Premessa: stiamo parlando di internet, ovvero di quel mirabolante sistema, oscuro per molti, sempre e comunque divulgato in maniera fuorviante, che potrebbe e dovrebbe modificare radicalmente la nostra società e che in ogni caso mi permette di comunicare con Lei (forse), così facilmente.

Sintesi: il desiderio di essere chiaro e preciso, data la gravità della situazione, non mi ha permesso di essere troppo breve, per cui ho pensato di sintetizzare il problema, in maniera un po ‘ cruda, nell’immagine allegata.

Antefatto: in Italia, più che in qualsiasi altro Paese del mondo occidentale, le Istituzioni ed i cosiddetti “poteri forti”, hanno ignorato e (magari involontariamente) osteggiato il progresso telematico. Solo nel 1995, in sordina, internet ha incominciato a diffondersi, sottovoce e grazie al passaparola tra i pochi “adepti”. In questo periodo e negli anni immediatamente successivi, sono nate parecchie aziende ed altre si sono diversificate (si dice circa 5.000) per offrire servizi inerenti l’accesso, l’utilizzo e la presenza in internet.

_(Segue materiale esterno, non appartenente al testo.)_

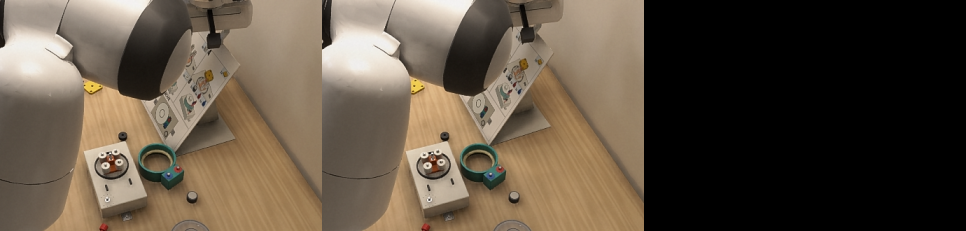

Si tratta di realtà piccole e piccolissime che non hanno mai beneficiato dei favolosi guadagni vaticinati dai media e certamente non hanno assaporato l’euforia del successo borsistico della propria azienda. Nel complesso, si tratta di persone estremamente competenti che per anni hanno lavorato non 36 o 35, ma spesso 72 ore alla settimana, sospinte unicamente dalla passione e dal desiderio di creare un mondo nuovo (come era successo dieci anni prima con la nascita degli assemblatori di personal computer), dal momento che la totalità dei loro incassi, in questi anni sono stati ripartiti equamente tra l’Erario (giustamente) ed il monopolista telefonico (un po ‘ meno giustamente).

Si tratta di persone che hanno lavorato sodo, diffondendo internet e la cultura informatica, con la forza dell’entusiasmo e grande capillarità sul territorio, sostenendo costi assurdi nelle situazioni geograficamente più disagiate. Si tratta di persone che non hanno mai detto “Piove, Governo ladro!”, semplicemente perché non hanno mai avuto il tempo di guardare fuori dalla finestra per vedere che tempo faceva.

Il problema: l’identificazione della causa che ha generato tutta l’attuale confusione nel mondo delle telecomunicazioni è banale: la privatizzazione di Telecom Italia si sarebbe dovuta realizzare creando due aziende: una di servizi, destinata a competere ad armi pari con le altre nascenti Compagnie telefoniche, l’altra, monopolista per legge o di fatto, in virtù del possesso, fra gli altri, dell’ormai famigerato “ultimo miglio”.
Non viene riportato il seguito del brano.